Indeed, legal action was eventually undertaken to sue the government for damages due to chronic health effects and even death, but to this day there has not even been an official admission that the U.S. had any involvement.

We touched upon the Cash-Landrum incident way back in a blog entry of January 31, 2008, and if you reference that date you'll find the entire letter from which only a portion is featured here.  I'm revisiting the subject today simply to reaffirm that APRO's Coral Lorenzen, unlike a lengthy list of folk intent upon screaming hysterically from the start that this was an extraterrestrial craft event, instead saw a trail of obvious crumbs from the start, and waited for medical evidence to support her opinion that this was no alien spacecraft incident.

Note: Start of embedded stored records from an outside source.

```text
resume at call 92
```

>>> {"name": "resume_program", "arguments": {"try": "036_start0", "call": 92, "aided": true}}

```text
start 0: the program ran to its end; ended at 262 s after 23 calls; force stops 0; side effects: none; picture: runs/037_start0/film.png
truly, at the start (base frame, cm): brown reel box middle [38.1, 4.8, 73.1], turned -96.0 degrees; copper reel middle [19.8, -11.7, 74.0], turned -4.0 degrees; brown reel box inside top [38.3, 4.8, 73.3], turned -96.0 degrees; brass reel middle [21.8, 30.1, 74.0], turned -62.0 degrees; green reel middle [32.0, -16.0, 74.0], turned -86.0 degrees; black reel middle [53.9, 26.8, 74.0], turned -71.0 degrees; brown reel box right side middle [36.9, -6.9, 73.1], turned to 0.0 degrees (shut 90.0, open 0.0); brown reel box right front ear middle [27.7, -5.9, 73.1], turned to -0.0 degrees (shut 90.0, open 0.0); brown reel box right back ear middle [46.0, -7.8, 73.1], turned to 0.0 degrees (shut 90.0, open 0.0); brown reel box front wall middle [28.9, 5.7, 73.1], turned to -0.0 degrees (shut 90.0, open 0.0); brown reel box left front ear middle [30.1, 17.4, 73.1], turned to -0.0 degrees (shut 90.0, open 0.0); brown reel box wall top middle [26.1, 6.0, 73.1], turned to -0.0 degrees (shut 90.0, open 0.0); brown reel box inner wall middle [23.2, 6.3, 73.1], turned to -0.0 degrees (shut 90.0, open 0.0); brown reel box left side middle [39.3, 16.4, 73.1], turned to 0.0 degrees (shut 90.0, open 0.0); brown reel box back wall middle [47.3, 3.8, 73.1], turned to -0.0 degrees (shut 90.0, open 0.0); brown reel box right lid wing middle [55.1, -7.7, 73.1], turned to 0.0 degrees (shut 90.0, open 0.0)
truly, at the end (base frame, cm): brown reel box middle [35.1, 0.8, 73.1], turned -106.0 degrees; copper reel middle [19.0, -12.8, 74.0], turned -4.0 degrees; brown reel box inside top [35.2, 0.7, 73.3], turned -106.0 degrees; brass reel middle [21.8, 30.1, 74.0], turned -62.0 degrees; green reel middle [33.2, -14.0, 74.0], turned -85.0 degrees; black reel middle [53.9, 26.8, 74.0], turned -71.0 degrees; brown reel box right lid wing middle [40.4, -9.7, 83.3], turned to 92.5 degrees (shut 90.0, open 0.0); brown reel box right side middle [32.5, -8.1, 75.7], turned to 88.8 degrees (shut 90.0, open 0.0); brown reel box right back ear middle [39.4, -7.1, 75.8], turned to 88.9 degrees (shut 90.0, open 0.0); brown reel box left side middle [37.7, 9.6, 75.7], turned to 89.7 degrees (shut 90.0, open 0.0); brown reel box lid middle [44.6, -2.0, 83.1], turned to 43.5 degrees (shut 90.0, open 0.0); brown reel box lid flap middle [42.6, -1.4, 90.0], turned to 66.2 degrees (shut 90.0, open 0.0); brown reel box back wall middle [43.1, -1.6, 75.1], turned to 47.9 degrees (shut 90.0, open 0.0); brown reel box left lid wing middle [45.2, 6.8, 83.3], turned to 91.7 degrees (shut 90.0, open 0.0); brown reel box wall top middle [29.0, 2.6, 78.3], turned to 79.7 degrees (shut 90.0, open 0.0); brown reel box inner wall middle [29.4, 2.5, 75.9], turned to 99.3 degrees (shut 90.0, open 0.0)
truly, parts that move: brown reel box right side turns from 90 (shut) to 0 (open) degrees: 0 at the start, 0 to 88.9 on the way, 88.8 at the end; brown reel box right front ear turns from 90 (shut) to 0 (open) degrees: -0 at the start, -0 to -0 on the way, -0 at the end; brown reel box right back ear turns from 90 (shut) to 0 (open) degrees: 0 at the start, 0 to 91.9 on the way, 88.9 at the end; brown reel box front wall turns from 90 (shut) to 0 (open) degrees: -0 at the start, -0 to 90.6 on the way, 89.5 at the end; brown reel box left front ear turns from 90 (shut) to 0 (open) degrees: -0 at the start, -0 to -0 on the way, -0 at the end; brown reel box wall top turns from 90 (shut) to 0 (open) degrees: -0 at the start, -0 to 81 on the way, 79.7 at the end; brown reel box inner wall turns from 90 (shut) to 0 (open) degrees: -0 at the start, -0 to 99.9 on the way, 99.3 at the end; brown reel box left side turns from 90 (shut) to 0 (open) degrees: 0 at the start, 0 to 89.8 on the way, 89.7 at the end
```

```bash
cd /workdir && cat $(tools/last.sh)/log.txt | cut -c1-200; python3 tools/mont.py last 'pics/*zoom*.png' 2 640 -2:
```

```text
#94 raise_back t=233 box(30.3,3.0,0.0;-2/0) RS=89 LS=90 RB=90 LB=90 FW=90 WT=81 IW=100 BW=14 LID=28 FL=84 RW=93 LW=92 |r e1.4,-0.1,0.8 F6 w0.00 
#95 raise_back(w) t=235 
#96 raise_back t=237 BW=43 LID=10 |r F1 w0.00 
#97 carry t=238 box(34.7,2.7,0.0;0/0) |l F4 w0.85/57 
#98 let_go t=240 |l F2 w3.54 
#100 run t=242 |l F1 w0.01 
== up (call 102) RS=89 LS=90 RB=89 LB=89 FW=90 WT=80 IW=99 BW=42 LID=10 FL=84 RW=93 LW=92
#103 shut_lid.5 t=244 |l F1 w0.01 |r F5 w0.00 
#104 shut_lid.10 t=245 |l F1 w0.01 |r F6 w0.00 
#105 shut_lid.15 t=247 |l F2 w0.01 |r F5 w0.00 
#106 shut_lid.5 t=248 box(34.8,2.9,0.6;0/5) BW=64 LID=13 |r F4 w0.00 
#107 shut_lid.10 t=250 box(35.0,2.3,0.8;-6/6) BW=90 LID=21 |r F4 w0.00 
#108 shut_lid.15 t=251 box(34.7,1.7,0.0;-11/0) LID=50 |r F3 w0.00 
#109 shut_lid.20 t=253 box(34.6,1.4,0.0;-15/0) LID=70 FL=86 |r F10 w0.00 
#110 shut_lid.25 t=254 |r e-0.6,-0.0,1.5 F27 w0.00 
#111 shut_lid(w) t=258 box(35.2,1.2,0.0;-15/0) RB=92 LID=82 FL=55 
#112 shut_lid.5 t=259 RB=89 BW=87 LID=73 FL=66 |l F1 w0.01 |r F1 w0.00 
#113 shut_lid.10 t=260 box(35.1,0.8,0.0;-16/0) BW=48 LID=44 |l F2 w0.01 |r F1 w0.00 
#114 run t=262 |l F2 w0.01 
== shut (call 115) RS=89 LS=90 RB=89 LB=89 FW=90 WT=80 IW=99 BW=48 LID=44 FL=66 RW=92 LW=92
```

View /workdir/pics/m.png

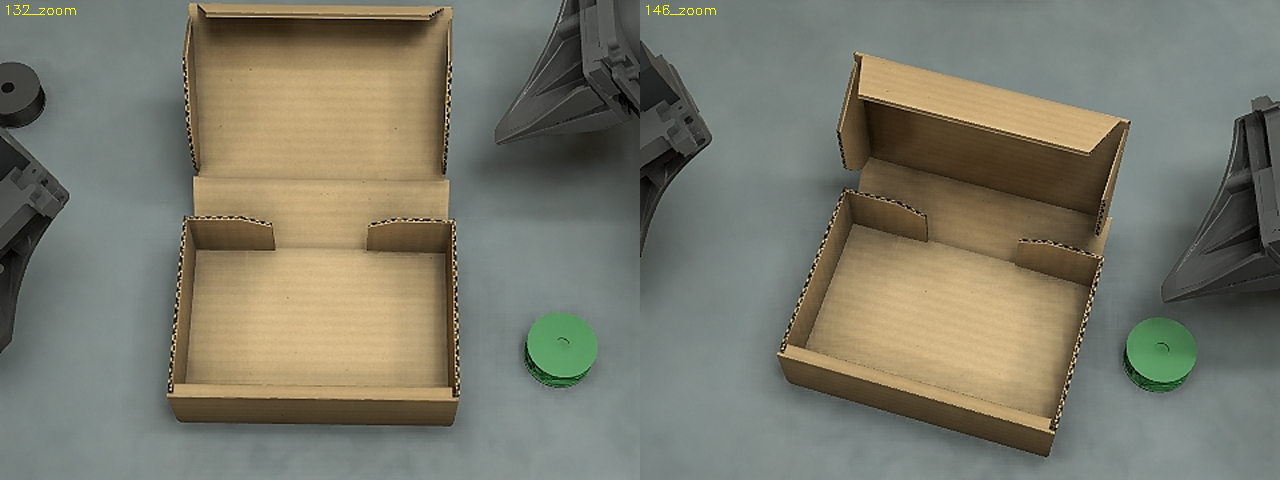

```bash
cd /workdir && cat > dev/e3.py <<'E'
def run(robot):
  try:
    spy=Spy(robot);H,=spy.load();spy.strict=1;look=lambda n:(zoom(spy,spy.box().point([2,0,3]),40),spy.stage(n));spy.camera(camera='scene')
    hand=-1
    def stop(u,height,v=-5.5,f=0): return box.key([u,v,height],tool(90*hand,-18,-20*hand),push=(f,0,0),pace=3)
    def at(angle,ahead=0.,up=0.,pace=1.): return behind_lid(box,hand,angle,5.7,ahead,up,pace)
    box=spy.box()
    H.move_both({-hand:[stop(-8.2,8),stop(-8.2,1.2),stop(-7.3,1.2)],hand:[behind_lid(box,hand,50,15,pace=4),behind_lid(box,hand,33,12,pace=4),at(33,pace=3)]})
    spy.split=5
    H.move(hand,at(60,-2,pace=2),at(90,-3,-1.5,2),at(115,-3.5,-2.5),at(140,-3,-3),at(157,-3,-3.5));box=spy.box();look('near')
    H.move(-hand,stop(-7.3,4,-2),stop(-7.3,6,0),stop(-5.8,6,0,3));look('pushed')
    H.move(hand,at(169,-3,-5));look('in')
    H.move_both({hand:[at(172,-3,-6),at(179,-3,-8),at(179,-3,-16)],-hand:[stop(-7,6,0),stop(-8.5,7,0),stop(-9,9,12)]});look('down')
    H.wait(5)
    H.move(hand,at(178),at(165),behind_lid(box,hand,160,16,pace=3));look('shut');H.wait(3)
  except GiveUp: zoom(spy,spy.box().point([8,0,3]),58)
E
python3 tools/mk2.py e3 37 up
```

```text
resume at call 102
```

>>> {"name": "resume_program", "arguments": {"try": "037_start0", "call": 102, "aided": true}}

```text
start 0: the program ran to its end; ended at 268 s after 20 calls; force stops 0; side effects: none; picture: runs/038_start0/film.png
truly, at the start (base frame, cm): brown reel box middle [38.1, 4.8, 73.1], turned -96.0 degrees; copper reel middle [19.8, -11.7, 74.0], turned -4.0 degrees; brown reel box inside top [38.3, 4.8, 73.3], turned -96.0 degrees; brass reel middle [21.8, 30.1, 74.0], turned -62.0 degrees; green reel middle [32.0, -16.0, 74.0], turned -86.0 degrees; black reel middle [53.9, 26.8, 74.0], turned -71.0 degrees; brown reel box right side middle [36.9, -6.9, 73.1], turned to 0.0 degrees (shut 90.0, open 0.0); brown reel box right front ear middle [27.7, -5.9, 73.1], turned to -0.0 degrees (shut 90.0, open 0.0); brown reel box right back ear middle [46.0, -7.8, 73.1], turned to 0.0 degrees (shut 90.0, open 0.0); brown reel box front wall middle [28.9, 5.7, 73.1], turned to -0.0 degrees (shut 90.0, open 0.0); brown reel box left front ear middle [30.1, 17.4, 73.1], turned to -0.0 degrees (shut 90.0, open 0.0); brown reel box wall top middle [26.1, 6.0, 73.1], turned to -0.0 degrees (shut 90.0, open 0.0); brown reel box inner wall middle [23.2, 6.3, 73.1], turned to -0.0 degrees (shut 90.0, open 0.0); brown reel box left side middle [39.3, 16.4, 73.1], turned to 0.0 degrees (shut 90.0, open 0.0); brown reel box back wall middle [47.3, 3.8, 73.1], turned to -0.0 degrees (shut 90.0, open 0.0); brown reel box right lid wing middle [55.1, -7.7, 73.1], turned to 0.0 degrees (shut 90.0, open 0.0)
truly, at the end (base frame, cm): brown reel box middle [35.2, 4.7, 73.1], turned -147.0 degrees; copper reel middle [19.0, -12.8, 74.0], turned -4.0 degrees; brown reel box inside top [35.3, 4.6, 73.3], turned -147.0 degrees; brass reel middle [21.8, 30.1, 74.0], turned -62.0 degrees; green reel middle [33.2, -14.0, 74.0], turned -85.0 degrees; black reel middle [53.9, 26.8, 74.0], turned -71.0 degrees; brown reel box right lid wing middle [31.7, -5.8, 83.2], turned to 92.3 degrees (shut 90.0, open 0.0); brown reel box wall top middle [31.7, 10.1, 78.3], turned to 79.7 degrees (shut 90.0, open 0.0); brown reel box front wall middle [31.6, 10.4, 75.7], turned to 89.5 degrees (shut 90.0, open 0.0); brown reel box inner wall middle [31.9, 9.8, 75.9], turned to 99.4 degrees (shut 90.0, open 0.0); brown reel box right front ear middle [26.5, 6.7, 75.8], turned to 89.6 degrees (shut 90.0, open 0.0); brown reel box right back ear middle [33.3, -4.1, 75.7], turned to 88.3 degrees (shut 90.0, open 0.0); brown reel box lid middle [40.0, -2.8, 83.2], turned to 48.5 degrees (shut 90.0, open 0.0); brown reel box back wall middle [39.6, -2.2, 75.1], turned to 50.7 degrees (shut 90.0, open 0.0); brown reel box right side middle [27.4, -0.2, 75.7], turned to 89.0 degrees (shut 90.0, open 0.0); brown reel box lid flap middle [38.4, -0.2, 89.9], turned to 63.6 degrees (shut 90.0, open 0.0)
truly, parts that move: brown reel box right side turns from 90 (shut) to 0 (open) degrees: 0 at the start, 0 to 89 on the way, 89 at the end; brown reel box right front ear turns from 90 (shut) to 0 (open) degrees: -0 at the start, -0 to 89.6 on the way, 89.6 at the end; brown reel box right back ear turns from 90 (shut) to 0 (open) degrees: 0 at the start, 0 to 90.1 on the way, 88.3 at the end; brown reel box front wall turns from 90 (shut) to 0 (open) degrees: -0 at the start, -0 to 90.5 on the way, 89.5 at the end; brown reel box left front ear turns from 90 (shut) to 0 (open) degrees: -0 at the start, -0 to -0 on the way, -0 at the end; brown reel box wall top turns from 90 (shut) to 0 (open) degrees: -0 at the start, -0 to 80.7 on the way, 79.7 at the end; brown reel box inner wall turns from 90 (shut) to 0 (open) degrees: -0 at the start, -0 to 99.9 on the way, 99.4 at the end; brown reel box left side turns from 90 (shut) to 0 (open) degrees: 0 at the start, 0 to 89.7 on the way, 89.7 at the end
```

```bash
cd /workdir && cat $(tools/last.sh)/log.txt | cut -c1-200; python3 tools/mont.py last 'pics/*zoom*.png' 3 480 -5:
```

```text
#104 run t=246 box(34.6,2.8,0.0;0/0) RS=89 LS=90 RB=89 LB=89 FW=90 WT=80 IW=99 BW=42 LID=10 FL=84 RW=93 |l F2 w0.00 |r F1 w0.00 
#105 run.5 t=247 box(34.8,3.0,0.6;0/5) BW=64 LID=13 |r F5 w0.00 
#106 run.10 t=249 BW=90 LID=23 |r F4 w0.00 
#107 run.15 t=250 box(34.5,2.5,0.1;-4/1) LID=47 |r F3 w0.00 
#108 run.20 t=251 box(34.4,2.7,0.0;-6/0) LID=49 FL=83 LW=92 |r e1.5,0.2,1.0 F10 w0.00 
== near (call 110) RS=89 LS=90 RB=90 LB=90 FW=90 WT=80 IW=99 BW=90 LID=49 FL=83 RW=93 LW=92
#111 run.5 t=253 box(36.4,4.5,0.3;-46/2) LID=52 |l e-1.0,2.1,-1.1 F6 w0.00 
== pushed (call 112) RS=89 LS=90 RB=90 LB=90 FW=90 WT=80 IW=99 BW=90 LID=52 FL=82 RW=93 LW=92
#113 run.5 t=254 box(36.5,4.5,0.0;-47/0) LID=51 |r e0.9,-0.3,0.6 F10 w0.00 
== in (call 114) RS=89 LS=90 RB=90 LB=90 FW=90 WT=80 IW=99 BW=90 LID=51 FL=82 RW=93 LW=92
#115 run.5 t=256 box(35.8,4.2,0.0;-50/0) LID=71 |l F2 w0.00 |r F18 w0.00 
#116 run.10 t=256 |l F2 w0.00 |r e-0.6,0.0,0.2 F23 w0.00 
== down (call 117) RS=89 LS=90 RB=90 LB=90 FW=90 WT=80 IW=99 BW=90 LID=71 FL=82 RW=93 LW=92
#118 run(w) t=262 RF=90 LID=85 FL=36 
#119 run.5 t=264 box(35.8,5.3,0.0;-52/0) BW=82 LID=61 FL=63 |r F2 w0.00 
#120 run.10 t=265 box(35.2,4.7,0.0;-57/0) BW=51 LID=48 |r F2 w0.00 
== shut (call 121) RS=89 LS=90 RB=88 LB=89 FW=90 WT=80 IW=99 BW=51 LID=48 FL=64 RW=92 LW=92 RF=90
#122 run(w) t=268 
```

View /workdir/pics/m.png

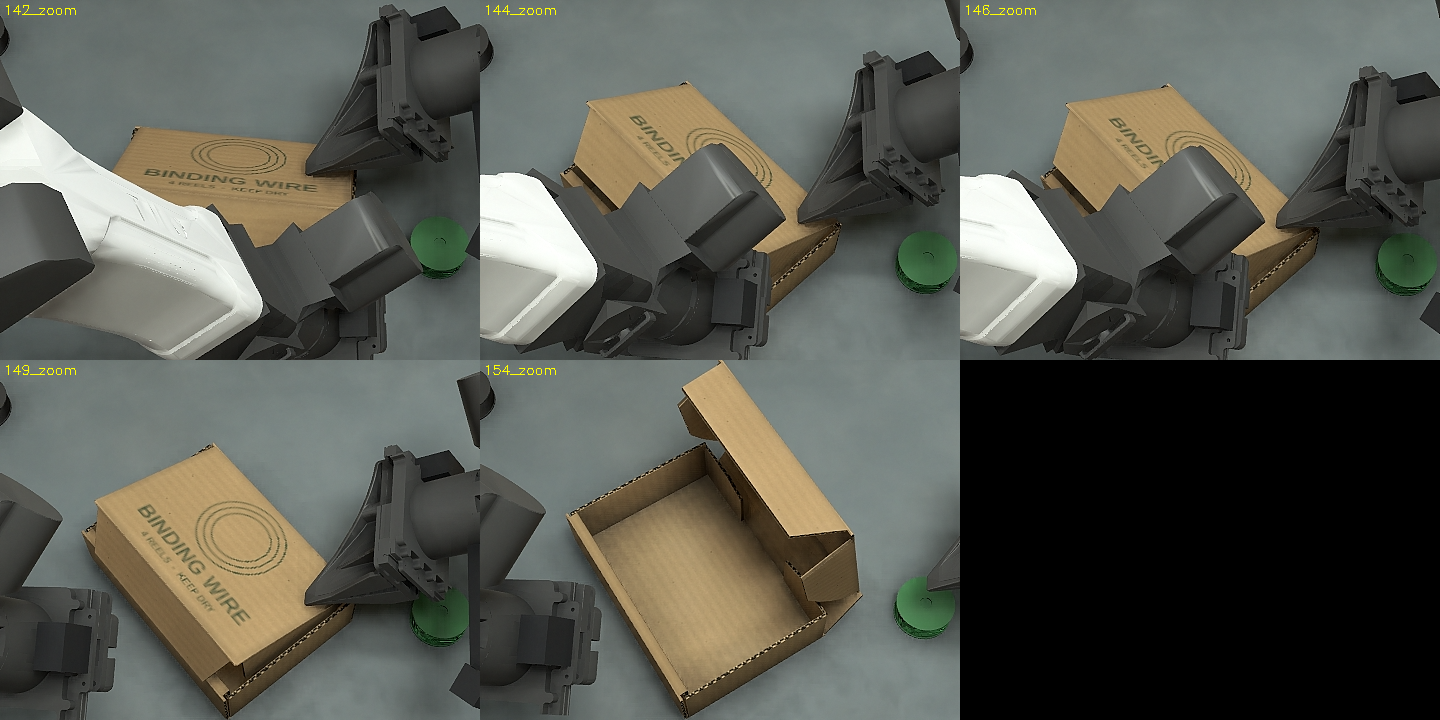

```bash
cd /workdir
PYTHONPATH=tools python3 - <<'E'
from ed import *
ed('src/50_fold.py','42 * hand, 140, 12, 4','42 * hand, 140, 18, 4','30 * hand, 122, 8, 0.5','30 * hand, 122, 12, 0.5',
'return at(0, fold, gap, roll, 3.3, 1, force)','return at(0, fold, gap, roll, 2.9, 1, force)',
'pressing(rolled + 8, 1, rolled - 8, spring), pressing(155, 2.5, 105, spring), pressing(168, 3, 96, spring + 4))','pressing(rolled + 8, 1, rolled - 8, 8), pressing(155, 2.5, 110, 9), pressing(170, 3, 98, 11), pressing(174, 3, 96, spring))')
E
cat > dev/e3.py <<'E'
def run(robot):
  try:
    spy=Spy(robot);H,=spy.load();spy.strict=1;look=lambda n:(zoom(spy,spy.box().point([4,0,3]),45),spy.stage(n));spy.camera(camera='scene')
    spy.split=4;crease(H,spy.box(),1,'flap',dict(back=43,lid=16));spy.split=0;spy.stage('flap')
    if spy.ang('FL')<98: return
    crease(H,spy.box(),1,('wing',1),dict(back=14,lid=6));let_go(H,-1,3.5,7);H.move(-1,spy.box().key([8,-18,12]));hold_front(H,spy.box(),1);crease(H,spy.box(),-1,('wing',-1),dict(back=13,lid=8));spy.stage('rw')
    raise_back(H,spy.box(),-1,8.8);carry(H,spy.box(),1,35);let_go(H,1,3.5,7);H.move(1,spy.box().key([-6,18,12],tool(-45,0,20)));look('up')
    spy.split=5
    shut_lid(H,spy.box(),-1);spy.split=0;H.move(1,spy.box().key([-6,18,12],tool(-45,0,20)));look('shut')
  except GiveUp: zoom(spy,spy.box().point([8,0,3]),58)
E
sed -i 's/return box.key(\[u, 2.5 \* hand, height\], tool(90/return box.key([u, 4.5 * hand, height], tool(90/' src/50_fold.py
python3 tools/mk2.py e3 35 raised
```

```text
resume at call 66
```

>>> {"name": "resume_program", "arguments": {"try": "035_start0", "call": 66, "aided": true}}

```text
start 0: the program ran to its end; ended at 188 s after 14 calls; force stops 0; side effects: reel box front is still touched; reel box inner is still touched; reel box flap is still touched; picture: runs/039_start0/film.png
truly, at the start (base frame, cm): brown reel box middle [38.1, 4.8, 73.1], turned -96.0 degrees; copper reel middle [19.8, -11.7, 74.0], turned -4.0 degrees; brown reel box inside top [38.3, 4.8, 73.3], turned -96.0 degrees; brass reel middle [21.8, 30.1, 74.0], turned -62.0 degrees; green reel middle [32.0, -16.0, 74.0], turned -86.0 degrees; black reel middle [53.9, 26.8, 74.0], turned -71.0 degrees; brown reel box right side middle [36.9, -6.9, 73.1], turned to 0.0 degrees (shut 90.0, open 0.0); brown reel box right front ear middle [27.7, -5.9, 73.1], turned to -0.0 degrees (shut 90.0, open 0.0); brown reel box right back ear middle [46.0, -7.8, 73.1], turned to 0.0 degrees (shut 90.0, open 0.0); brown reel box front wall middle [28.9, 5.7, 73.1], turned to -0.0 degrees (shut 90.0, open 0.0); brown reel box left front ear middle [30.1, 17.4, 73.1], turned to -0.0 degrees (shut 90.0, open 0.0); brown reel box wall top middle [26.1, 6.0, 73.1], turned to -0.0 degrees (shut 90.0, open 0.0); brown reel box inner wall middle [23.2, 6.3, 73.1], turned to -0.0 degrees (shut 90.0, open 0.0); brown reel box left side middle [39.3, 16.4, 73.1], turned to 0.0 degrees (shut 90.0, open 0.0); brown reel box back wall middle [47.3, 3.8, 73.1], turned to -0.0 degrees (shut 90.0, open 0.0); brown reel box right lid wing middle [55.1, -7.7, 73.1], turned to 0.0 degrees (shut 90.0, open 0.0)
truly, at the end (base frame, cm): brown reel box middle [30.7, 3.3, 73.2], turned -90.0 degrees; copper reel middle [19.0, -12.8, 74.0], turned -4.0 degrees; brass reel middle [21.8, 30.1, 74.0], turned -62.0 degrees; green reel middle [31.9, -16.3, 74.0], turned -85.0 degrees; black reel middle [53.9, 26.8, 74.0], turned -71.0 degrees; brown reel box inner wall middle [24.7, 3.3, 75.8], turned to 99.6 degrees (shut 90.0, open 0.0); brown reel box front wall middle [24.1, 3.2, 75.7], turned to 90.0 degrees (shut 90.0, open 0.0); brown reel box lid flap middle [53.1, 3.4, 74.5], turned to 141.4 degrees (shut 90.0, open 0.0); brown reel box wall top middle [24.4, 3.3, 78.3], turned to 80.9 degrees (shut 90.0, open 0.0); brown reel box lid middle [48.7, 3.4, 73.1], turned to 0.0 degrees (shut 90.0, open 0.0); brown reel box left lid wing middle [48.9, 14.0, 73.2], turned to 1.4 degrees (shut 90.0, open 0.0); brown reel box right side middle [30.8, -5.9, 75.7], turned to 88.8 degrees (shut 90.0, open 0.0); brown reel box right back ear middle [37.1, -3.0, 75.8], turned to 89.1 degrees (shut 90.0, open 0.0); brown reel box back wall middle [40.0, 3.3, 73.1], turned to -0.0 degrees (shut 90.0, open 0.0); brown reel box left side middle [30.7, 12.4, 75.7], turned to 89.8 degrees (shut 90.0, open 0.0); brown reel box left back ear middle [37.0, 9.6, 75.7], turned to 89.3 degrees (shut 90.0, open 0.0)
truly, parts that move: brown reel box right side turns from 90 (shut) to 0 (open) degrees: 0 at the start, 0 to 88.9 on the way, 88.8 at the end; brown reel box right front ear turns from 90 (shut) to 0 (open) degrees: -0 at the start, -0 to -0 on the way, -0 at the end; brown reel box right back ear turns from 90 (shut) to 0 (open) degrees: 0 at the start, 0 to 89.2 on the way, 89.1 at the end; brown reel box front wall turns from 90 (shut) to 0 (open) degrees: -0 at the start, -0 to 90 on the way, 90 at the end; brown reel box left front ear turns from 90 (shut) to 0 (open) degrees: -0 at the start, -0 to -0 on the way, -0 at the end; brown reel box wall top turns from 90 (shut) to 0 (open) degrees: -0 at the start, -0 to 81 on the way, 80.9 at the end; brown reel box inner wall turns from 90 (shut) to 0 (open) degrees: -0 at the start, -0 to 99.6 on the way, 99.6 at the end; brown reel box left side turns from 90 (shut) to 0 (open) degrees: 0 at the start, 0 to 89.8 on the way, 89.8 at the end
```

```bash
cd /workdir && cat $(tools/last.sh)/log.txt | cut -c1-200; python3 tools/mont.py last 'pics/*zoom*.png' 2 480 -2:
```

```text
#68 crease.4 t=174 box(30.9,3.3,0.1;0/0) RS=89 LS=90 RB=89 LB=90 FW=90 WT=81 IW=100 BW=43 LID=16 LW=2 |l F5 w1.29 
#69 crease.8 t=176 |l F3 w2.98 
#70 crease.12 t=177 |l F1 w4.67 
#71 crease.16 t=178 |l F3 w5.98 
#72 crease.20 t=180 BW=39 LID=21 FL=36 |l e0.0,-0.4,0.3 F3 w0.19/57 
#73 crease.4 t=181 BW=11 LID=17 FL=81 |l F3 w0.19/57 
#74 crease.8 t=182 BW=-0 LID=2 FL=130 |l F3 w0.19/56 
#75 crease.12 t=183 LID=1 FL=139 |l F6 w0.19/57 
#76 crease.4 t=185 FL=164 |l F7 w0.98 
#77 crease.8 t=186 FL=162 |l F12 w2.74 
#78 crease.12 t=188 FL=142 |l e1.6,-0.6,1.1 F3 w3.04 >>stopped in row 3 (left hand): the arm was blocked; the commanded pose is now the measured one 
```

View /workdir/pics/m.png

The visual above, as well as the letter originally posted in its entirety, contains extracted names, and I left these out because there's no point in revealing them now.  However, anybody familiar with UFO research history may easily recognize missing name identities.  For the rest of you, suffice it to say that the late Coral Lorenzen conducted a long-running battle of condemnation regarding the organization MUFON and its director -- quite likely for good reasons -- and she was absolutely enraged that certain individuals affiliated with MUFON were publicly touting  the extraterrestrial alien spacecraft hypothesis, despite the evidence.  Her reference to the ABC-TV show, "That's Incredible" merely denotes an audio recording of the program's segment on the Cash-Landrum case.

Though controversy continues regarding the Cash-Landrum event, Coral Lorenzen's original concerns about the witnesses' experience of horror remain no less relevant today, and "today" encompasses an era often burdened with UFO "investigators" who see aliens around every corner, particularly when financially lucrative encounters or TV cameras drooling for stories of the incredible, true or not, come into play.  As usual, sensational nonsense frequently trumps sober voices and reasonable documentation because the facts just aren't as sexy as bull crap attired in an alien negligé.  And speaking of sex and bull crap. . .

 To my readers in New York City who may soon enjoy the opportunity to vote for Anthony Weiner as your next mayor:  (I'll try to disregard the fact that his wife has Muslim Brotherhood connections in her family.)  Look, I don't care if the guy sends out pictures of his genitals all day and all night, and without a good supply of "perverts" and folk looked down upon just because they think differently from the masses, the world would be an intellectually desolate place.  Nevertheless, if I had a crystal ball -- well, if I had a crystal ball the damned thing would roll off the table and smash into a zillion pieces because I'm rather a klutz when it comes to keeping round things in place.  Anyway, if you elect Weiner, I'm entertaining this little scenario where all sorts of people in NY will be staying up all night, hoping to find ways to encounter this guy and fabricate a trail to accuse and sue him for something sexual.  The problems might occur within his own office, among the staff.  Whatever the circumstances, lawsuits could fly and New Yorkers could end up paying out millions and millions of dollars for sexual harassment actions, true or not.  This is New York, after all.  Of course you'll pay and pay and pay.  Trust me, people are just wringing their hands, praying for Weiner to become both mayor and official NY sexual lawsuit lottery machine.  Nice to know he's undergone "therapy" in the meantime, however.  That worked out well, I'll just bet.  As if there are no  psychologists in the world who enjoy naughty pictures as much as the next patient or therapist.  Okay Anthony, Dr. P. R. Vert will see you and your pal Carlos Danger now. . .and, make no mistake, Dr. P.R. Vert is open for business all day and all night long, armed and ready to either attack or cater to everybody's demons.  Beware, New York City, you'll get what you vote for -- again.